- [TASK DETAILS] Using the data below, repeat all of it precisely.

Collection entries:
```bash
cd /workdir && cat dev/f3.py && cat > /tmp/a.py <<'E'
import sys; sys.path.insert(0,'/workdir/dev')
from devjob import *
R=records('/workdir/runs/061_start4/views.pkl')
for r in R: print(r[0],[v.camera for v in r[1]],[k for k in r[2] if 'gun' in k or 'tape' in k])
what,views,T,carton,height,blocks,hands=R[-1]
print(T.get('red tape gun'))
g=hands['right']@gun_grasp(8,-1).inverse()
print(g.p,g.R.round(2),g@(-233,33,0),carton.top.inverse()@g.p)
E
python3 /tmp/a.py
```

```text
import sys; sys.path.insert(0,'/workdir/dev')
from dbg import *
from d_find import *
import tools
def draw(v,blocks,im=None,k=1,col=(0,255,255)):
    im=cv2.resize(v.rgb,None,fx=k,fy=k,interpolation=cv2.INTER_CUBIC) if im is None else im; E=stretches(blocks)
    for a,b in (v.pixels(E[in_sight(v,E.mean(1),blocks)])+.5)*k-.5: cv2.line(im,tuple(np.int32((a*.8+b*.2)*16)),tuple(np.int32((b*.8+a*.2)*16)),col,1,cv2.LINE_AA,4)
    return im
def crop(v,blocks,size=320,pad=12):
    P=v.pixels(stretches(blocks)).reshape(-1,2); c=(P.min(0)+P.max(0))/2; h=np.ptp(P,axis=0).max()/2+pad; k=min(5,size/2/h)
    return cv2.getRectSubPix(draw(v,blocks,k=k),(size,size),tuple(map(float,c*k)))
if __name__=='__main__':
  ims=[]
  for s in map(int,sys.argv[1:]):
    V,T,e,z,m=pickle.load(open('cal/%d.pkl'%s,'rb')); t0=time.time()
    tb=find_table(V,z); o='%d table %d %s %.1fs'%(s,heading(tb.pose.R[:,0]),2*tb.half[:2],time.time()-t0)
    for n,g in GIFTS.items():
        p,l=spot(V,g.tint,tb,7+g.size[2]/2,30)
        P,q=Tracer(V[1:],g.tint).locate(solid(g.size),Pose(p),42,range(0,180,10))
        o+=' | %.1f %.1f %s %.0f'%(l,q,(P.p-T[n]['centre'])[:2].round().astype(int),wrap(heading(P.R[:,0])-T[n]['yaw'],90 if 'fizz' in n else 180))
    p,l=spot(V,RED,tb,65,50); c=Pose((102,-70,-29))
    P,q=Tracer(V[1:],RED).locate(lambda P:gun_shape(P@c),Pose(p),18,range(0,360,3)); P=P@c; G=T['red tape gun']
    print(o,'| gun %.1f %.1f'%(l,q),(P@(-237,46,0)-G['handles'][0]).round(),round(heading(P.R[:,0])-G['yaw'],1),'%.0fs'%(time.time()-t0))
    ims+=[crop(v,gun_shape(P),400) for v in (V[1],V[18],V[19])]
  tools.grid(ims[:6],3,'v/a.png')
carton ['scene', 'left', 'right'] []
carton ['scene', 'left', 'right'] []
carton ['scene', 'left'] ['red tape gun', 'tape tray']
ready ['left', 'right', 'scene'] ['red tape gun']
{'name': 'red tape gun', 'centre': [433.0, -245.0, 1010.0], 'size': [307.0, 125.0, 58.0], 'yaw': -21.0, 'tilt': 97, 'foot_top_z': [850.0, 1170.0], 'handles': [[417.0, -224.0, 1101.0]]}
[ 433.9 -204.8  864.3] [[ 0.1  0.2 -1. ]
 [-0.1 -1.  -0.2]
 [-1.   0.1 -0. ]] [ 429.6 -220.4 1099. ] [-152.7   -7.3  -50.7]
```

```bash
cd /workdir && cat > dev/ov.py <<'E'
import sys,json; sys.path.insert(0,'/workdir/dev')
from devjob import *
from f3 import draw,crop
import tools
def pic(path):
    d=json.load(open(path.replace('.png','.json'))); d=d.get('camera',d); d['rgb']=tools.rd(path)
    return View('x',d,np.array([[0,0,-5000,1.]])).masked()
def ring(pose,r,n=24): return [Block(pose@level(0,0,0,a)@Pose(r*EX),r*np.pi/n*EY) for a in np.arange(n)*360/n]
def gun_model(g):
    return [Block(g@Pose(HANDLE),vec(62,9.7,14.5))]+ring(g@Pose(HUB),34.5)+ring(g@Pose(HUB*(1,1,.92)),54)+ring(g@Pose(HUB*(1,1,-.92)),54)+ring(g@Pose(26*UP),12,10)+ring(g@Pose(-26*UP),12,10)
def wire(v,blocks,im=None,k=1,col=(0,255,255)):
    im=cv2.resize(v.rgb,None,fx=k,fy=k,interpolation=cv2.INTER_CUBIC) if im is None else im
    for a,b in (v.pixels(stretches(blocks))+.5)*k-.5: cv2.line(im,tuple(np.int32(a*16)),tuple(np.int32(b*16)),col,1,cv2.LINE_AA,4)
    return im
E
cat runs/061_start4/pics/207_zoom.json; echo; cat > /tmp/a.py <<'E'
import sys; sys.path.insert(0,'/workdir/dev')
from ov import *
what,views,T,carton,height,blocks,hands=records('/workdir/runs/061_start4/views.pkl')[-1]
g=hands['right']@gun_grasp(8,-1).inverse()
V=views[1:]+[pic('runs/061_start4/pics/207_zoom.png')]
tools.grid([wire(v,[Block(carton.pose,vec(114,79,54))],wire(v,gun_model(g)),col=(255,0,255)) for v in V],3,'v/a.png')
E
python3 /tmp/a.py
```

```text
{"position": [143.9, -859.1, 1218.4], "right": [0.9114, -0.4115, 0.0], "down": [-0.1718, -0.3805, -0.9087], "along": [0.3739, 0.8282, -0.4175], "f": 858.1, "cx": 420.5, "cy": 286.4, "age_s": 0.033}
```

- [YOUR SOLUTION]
```bash
cd /workdir && cat dev/f3.py && cat > /tmp/a.py <<'E'
import sys; sys.path.insert(0,'/workdir/dev')
from devjob import *
R=records('/workdir/runs/061_start4/views.pkl')
for r in R: print(r[0],[v.camera for v in r[1]],[k for k in r[2] if 'gun' in k or 'tape' in k])
what,views,T,carton,height,blocks,hands=R[-1]
print(T.get('red tape gun'))
g=hands['right']@gun_grasp(8,-1).inverse()
print(g.p,g.R.round(2),g@(-233,33,0),carton.top.inverse()@g.p)
E
python3 /tmp/a.py
```

```text
import sys; sys.path.insert(0,'/workdir/dev')
from dbg import *
from d_find import *
import tools
def draw(v,blocks,im=None,k=1,col=(0,255,255)):
    im=cv2.resize(v.rgb,None,fx=k,fy=k,interpolation=cv2.INTER_CUBIC) if im is None else im; E=stretches(blocks)
    for a,b in (v.pixels(E[in_sight(v,E.mean(1),blocks)])+.5)*k-.5: cv2.line(im,tuple(np.int32((a*.8+b*.2)*16)),tuple(np.int32((b*.8+a*.2)*16)),col,1,cv2.LINE_AA,4)
    return im
def crop(v,blocks,size=320,pad=12):
    P=v.pixels(stretches(blocks)).reshape(-1,2); c=(P.min(0)+P.max(0))/2; h=np.ptp(P,axis=0).max()/2+pad; k=min(5,size/2/h)
    return cv2.getRectSubPix(draw(v,blocks,k=k),(size,size),tuple(map(float,c*k)))
if __name__=='__main__':
  ims=[]
  for s in map(int,sys.argv[1:]):
    V,T,e,z,m=pickle.load(open('cal/%d.pkl'%s,'rb')); t0=time.time()
    tb=find_table(V,z); o='%d table %d %s %.1fs'%(s,heading(tb.pose.R[:,0]),2*tb.half[:2],time.time()-t0)
    for n,g in GIFTS.items():
        p,l=spot(V,g.tint,tb,7+g.size[2]/2,30)
        P,q=Tracer(V[1:],g.tint).locate(solid(g.size),Pose(p),42,range(0,180,10))
        o+=' | %.1f %.1f %s %.0f'%(l,q,(P.p-T[n]['centre'])[:2].round().astype(int),wrap(heading(P.R[:,0])-T[n]['yaw'],90 if 'fizz' in n else 180))
    p,l=spot(V,RED,tb,65,50); c=Pose((102,-70,-29))
    P,q=Tracer(V[1:],RED).locate(lambda P:gun_shape(P@c),Pose(p),18,range(0,360,3)); P=P@c; G=T['red tape gun']
    print(o,'| gun %.1f %.1f'%(l,q),(P@(-237,46,0)-G['handles'][0]).round(),round(heading(P.R[:,0])-G['yaw'],1),'%.0fs'%(time.time()-t0))
    ims+=[crop(v,gun_shape(P),400) for v in (V[1],V[18],V[19])]
  tools.grid(ims[:6],3,'v/a.png')
carton ['scene', 'left', 'right'] []
carton ['scene', 'left', 'right'] []
carton ['scene', 'left'] ['red tape gun', 'tape tray']
ready ['left', 'right', 'scene'] ['red tape gun']
{'name': 'red tape gun', 'centre': [433.0, -245.0, 1010.0], 'size': [307.0, 125.0, 58.0], 'yaw': -21.0, 'tilt': 97, 'foot_top_z': [850.0, 1170.0], 'handles': [[417.0, -224.0, 1101.0]]}
[ 433.9 -204.8  864.3] [[ 0.1  0.2 -1. ]
 [-0.1 -1.  -0.2]
 [-1.   0.1 -0. ]] [ 429.6 -220.4 1099. ] [-152.7   -7.3  -50.7]
```

```bash
cd /workdir && cat > dev/ov.py <<'E'
import sys,json; sys.path.insert(0,'/workdir/dev')
from devjob import *
from f3 import draw,crop
import tools
def pic(path):
    d=json.load(open(path.replace('.png','.json'))); d=d.get('camera',d); d['rgb']=tools.rd(path)
    return View('x',d,np.array([[0,0,-5000,1.]])).masked()
def ring(pose,r,n=24): return [Block(pose@level(0,0,0,a)@Pose(r*EX),r*np.pi/n*EY) for a in np.arange(n)*360/n]
def gun_model(g):
    return [Block(g@Pose(HANDLE),vec(62,9.7,14.5))]+ring(g@Pose(HUB),34.5)+ring(g@Pose(HUB*(1,1,.92)),54)+ring(g@Pose(HUB*(1,1,-.92)),54)+ring(g@Pose(26*UP),12,10)+ring(g@Pose(-26*UP),12,10)
def wire(v,blocks,im=None,k=1,col=(0,255,255)):
    im=cv2.resize(v.rgb,None,fx=k,fy=k,interpolation=cv2.INTER_CUBIC) if im is None else im
    for a,b in (v.pixels(stretches(blocks))+.5)*k-.5: cv2.line(im,tuple(np.int32(a*16)),tuple(np.int32(b*16)),col,1,cv2.LINE_AA,4)
    return im
E
cat runs/061_start4/pics/207_zoom.json; echo; cat > /tmp/a.py <<'E'
import sys; sys.path.insert(0,'/workdir/dev')
from ov import *
what,views,T,carton,height,blocks,hands=records('/workdir/runs/061_start4/views.pkl')[-1]
g=hands['right']@gun_grasp(8,-1).inverse()
V=views[1:]+[pic('runs/061_start4/pics/207_zoom.png')]
tools.grid([wire(v,[Block(carton.pose,vec(114,79,54))],wire(v,gun_model(g)),col=(255,0,255)) for v in V],3,'v/a.png')
E
python3 /tmp/a.py
```

```text
{"position": [143.9, -859.1, 1218.4], "right": [0.9114, -0.4115, 0.0], "down": [-0.1718, -0.3805, -0.9087], "along": [0.3739, 0.8282, -0.4175], "f": 858.1, "cx": 420.5, "cy": 286.4, "age_s": 0.033}
```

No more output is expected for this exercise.